Friday, August 17, 2007

i remember it like it was yesterday

i know this is probably one of the worst cliches, but i promise it's true.

august 18, 2006.

the morning started off pretty normal. it was a friday morning. i had taken both children to the pediatrician to see what might be wrong with the goo. she was having a lot of problems nursing. while i was in the office, my cell phone was ringing. it was buz. he never calls my cell. so to use my cell phone etiquette while in the doctor's office, i pushed the ignore button. continued my conversation with the doc. rang again. ignored again. rang a third time. UGH! SERIOUSLY! at this point, i'll be honest -- i was a little annoyed. (and trust me, so was buz at this point.) so i answered it, and it was buz. i asked the pediatrician to please excuse me for just one tiny little second. i felt so disrespectful, but i decided if buz was continuing to call, it must have been important. buz asked if i was in a place where i could hear him. he said he was in the ER. buz works in a hospital, so he is in the ER very often, seeing patients. i didn't think a thing of it...until he told me he was a patient in the hospital.

there. you have my attention, dear.

the three of us left the pediatrician's office in such a blur. i don't even remember if i told the pediatrician anything other than i had to go. really. quickly.

he told me he couldn't talk for long, but that he had chest pains that morning while he was interviewing someone for a job. he had to excuse himself to go to the ER. two hours later, his boss called me to tell me that he was ok, he was alert, but that they were going to admit him.

sorry, what?

ummm...i have a 3 1/2-WEEK-old. who's nursing.

so, after calling my bff and unloading every bit of anxiety onto her shoulders, i nursed the goo and then (almost literally) dropped my two children with my sweet sister-in-law. moment's notice, people. that is family. and i got in the car for my hour-long trip to the hospital. (oh yeah. i failed to mention that buz worked at a hospital an hour away from our house.) but that hour gave me enough time to talk to Jesus and emotionally and spiritually prepare myself as best as i could for what i was about to face. the whole way there, i was thinking to myself, "how am i driving to see my 36-year-old husband in the hospital? could this be serious? could i be left as a single mother of two under three?" i know that all sounds dramatic, but i couldn't help but think the worst.

i get there and go straight to the information desk to ask what room he's in. because he told me a certain number but that number is in the cardiac ICU. ????? the helpful information assistant confirms my fear. he's in the ICU.

the sight was one of the worst i've seen. buz lying there with a LOT of tubes and wires and oxygen, etc. "be strong. be strong. don't cry. screw that. he's my husband and my very best friend. cry like a baby. he'll understand."

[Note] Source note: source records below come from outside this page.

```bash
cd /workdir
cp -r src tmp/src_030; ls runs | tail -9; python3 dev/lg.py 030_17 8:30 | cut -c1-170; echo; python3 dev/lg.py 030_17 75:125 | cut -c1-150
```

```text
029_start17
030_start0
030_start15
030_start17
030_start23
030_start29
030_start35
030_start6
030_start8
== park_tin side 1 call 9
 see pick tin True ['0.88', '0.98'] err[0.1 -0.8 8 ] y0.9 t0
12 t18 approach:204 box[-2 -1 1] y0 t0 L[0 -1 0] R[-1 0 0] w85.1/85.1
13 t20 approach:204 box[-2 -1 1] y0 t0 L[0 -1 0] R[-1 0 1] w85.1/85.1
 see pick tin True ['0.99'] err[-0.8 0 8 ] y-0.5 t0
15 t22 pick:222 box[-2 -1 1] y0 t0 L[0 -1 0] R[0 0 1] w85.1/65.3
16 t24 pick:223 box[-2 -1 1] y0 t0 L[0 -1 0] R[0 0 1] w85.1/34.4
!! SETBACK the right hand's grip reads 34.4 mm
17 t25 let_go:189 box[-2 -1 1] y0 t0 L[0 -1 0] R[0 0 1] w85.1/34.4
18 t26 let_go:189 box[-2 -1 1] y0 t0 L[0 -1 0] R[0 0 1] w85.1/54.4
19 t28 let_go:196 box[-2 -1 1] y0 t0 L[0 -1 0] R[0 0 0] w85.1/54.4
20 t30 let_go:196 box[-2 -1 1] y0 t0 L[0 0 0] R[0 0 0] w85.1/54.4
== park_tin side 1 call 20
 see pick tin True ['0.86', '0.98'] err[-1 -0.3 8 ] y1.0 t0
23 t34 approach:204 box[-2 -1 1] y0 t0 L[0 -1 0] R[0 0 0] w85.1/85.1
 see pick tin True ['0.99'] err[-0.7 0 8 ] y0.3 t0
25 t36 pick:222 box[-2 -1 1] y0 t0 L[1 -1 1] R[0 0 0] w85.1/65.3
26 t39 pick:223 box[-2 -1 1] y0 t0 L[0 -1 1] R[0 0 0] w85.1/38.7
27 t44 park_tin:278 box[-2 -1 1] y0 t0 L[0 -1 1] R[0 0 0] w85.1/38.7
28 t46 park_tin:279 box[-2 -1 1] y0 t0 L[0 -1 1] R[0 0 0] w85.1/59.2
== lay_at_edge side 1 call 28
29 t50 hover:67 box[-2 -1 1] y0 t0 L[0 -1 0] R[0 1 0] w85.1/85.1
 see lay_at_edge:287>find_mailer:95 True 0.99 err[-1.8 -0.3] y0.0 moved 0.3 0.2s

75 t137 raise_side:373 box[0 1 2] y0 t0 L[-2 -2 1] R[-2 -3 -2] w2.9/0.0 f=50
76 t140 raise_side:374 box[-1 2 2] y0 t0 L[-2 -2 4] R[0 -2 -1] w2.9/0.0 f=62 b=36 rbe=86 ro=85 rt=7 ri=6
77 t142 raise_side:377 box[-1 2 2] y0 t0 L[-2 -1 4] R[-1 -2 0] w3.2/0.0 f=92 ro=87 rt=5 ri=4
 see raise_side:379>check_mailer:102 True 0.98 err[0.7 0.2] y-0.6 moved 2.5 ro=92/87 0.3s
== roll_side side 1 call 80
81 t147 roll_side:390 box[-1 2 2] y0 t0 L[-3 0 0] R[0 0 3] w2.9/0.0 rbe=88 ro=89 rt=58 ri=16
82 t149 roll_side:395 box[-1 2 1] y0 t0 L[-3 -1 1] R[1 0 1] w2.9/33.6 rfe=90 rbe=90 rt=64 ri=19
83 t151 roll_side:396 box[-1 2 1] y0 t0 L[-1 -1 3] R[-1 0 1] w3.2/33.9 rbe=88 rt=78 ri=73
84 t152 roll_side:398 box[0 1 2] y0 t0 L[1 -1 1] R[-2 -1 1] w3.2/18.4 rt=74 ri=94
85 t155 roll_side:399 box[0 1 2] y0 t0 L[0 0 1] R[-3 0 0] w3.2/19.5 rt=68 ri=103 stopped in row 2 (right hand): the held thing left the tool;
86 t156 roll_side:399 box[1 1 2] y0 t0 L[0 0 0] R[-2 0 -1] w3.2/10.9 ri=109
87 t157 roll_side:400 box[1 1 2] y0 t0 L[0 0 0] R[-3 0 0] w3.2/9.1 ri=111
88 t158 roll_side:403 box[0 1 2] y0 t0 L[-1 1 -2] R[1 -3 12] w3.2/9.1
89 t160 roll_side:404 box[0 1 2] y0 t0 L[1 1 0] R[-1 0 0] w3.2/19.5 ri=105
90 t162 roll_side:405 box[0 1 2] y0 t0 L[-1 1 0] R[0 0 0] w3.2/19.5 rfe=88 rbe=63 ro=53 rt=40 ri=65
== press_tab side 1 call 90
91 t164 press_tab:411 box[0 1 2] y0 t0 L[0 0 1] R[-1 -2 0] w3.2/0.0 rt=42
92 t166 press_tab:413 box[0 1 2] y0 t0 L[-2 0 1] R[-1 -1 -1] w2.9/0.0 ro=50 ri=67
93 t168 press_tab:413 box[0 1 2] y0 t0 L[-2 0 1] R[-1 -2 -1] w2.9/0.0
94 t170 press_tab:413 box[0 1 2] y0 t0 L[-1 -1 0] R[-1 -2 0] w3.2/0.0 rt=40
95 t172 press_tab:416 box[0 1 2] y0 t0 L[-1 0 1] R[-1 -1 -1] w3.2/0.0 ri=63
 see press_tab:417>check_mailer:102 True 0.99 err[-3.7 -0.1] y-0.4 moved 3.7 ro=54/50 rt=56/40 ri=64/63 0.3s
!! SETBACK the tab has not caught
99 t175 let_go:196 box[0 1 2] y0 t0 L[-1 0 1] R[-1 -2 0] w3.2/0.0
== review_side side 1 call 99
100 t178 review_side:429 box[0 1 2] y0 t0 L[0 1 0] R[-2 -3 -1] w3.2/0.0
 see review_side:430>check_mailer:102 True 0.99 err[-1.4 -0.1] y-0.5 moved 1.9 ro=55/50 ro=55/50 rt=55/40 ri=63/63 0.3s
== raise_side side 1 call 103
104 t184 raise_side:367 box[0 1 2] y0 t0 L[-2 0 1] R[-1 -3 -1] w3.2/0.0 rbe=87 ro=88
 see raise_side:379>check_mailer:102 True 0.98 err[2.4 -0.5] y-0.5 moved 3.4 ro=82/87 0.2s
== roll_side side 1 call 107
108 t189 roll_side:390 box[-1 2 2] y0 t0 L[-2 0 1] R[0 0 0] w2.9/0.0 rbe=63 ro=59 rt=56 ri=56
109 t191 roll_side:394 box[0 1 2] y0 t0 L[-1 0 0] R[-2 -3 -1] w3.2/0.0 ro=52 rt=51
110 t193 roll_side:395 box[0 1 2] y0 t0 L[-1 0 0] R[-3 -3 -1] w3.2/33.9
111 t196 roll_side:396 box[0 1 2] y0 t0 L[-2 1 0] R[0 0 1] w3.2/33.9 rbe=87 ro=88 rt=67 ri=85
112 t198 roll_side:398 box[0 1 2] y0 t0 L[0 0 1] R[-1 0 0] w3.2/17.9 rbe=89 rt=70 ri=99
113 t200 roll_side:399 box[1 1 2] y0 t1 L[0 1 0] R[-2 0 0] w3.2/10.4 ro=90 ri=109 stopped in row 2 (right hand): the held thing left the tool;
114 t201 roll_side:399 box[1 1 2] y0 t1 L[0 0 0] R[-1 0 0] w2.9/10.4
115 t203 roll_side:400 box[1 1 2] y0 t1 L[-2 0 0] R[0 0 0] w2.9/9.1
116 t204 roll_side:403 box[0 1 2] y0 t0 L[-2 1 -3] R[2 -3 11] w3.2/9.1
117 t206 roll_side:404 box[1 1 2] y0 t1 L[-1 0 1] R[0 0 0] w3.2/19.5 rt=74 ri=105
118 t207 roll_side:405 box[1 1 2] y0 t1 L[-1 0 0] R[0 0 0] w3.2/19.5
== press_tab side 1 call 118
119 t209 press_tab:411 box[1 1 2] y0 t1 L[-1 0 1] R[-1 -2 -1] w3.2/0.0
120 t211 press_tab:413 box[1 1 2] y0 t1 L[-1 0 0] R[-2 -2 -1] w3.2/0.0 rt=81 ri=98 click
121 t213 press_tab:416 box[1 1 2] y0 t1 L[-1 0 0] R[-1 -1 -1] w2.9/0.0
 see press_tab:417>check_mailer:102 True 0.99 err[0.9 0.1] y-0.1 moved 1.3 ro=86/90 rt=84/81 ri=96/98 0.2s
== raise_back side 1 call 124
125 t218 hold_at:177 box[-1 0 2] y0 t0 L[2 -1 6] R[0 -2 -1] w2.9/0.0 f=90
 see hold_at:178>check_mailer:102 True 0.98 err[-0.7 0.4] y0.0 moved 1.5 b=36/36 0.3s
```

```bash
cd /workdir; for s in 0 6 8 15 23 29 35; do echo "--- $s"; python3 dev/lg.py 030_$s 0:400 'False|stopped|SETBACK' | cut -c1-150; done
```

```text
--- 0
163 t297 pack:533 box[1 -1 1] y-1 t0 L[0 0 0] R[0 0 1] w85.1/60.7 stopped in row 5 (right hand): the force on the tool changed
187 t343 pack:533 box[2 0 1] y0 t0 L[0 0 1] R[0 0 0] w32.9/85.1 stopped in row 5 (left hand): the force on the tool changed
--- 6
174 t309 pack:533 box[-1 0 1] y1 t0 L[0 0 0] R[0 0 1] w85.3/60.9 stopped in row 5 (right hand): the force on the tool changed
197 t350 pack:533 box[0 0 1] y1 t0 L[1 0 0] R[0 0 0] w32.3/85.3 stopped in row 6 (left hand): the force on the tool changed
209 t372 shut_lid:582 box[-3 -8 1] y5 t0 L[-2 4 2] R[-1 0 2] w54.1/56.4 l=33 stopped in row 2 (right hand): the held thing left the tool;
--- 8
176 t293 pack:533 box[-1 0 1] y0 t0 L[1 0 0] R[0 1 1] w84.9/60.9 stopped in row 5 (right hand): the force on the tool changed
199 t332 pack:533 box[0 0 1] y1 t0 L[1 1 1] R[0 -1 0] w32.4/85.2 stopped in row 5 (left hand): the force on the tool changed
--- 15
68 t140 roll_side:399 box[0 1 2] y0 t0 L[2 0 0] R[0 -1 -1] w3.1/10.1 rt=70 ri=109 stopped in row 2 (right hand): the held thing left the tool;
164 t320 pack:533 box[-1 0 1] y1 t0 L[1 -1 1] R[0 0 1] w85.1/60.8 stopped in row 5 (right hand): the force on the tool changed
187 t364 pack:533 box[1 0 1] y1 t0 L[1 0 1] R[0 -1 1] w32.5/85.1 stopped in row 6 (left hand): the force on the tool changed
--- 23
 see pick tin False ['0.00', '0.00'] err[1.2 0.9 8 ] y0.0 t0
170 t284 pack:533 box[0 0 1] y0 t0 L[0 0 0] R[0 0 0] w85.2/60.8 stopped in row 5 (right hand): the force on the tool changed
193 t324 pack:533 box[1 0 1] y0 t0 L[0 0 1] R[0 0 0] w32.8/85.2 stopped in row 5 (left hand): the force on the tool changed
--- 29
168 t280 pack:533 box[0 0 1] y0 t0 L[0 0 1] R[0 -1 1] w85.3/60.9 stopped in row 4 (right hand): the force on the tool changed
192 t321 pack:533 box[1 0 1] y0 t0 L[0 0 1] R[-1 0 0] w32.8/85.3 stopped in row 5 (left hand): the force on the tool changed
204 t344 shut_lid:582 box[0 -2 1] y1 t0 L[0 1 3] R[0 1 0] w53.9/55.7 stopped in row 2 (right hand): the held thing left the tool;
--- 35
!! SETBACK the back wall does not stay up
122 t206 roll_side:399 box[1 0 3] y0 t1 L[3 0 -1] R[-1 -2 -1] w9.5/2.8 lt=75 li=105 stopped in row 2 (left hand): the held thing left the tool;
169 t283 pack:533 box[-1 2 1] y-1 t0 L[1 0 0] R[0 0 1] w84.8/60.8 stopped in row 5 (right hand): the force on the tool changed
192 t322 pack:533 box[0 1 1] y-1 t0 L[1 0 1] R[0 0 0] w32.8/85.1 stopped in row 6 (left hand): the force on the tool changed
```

i spent the night there on a cot, pumping every three hours. the cardiac floor had never had breast milk in their patient refrigerator before. or so i'm guessing.

my sweet father-in-law came in from new mexico the next morning to "relieve me." honestly, i didn't want to be anywhere else. but i had two little people who needed their mommy. so i went home and picked up the kiddos and came back home. i can't even describe the emptiness of our little house. my sweet friend biscuit came over that night to clean my house and help me put my kiddos to bed. (her OCD/germophobia came in so handy that night. thanks, biscuit.) that night was BY FAR the loneliest i have ever felt. waking up every three hours with a newborn. feeding her without my husband. hoping and praying that big h didn't have any nightmares. praying that the goo fed ok during the night. and above all else, praying that my husband was ok. praying that the nurses were taking good care of him.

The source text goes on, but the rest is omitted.